Como era previsible "quien se sorprenda vive alejado de la realidad", los hooligans británicos también han impregnado su espíritu vandálico a la Eurocopa 2000 y la ejecutiva de la UEFA ha optado por intentar extirpar el cáncer. Ha instando al Gobierno de Tony Blair a controlar de una vez por todas a sus hinchas más conflictivos, aunque evidenciando una vez más su falta de reflejos y soberbia: ha sido necesario que corriera la sangre por Bruselas y Charleroi para solicitar la adopción de medidas.
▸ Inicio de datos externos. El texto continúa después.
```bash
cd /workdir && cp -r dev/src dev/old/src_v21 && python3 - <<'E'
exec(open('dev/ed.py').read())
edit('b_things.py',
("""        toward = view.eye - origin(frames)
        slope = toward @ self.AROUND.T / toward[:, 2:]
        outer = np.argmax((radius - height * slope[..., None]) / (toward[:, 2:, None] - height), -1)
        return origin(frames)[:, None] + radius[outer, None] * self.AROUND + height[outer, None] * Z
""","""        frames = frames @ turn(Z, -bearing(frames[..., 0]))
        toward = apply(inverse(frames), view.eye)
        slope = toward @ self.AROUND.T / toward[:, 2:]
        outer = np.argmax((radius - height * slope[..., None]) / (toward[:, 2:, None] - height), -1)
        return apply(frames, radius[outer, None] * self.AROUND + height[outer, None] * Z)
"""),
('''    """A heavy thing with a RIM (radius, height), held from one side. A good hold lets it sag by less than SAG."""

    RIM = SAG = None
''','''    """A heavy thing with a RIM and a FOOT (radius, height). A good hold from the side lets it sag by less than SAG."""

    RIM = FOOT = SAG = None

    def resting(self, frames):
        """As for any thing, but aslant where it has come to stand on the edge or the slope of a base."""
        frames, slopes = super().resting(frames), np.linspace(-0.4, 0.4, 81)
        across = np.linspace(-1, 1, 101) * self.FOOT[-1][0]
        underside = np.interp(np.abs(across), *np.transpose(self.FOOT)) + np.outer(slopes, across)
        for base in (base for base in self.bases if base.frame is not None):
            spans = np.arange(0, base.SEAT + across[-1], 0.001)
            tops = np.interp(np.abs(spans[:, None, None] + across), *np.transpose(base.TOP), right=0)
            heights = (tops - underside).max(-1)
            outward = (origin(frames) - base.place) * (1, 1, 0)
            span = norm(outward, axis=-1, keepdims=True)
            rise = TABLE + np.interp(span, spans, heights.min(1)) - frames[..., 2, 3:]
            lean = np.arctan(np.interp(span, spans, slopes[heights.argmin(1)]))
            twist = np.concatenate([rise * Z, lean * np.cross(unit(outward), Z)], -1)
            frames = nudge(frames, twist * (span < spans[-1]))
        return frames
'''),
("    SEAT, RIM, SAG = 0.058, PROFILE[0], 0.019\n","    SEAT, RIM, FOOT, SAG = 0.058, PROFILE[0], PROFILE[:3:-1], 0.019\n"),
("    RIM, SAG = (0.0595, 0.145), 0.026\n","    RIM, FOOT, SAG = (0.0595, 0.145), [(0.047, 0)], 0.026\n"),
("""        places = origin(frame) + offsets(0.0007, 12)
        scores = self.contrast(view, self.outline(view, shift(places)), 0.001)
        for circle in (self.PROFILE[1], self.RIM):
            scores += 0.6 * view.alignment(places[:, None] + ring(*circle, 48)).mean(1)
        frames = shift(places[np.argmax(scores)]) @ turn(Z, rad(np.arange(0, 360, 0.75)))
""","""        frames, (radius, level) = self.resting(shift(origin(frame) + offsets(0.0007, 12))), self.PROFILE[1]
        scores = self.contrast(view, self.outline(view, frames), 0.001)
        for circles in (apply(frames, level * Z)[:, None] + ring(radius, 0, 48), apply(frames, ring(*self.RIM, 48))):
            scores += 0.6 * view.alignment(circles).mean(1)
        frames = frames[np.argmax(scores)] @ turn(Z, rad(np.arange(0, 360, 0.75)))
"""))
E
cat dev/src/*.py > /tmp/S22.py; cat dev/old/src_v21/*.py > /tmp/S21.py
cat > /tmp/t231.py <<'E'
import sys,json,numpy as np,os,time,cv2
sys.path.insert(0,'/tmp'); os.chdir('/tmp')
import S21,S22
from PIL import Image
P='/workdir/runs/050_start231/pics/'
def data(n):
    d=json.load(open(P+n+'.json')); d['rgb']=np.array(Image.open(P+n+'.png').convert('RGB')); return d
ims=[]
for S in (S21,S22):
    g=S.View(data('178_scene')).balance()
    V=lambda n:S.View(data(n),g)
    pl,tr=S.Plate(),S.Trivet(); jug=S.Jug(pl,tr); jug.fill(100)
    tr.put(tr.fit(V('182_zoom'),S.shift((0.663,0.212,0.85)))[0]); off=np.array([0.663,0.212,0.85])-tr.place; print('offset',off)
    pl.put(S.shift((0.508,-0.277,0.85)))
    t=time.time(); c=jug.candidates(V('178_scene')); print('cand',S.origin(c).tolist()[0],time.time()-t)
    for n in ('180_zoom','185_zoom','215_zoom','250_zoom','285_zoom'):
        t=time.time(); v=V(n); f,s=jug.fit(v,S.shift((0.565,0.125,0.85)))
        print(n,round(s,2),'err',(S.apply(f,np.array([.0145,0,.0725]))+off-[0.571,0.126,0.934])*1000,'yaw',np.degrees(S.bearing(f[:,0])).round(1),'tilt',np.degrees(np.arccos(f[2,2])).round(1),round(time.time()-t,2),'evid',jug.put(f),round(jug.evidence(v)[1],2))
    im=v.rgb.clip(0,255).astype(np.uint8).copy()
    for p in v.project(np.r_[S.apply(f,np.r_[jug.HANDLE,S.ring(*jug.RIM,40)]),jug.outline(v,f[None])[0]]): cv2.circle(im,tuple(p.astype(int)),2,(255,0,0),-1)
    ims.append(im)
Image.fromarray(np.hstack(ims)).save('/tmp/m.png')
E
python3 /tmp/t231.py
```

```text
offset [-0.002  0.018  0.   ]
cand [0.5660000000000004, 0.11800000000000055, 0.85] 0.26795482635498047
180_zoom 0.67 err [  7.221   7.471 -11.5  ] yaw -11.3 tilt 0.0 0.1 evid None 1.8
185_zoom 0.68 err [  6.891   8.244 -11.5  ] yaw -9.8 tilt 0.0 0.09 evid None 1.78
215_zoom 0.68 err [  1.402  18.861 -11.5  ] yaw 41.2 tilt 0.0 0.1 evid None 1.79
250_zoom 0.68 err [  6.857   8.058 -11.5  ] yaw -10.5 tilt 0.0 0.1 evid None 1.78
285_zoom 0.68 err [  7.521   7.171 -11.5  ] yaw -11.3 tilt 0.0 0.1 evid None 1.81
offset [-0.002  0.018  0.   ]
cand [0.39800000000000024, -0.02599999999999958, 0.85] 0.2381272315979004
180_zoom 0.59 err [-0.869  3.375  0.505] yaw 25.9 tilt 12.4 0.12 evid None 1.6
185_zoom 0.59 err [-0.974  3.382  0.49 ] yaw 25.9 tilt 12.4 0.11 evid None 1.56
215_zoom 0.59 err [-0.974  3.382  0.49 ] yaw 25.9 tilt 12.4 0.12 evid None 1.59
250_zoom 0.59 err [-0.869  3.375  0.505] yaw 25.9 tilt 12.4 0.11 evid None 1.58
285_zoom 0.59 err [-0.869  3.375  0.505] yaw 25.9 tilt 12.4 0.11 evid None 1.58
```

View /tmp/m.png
La UEFA nunca ha sido un organismo cercano a cualquier corriente vanguardista, sino más bien anquilosado y que suele abusar de su posición. Amenazar con expulsar a la selección inglesa si se repiten los disturbios causados por su hinchada atenta contra cualquier lógica. Responsabilizar y condenar a un grupo de profesionales "los de la selección inglesa" de los actos de un puñado de indeseables no es justo. Tampoco lo es permitir el desembarco masivo de millares de delincuentes, más con un Inglaterra-Alemania de por medio. Ahí es donde la UEFA debería proponer y el Gobierno británico ejecutar. Qué hacer con los borregos es complejo, pero tiene solución: que se queden en casa.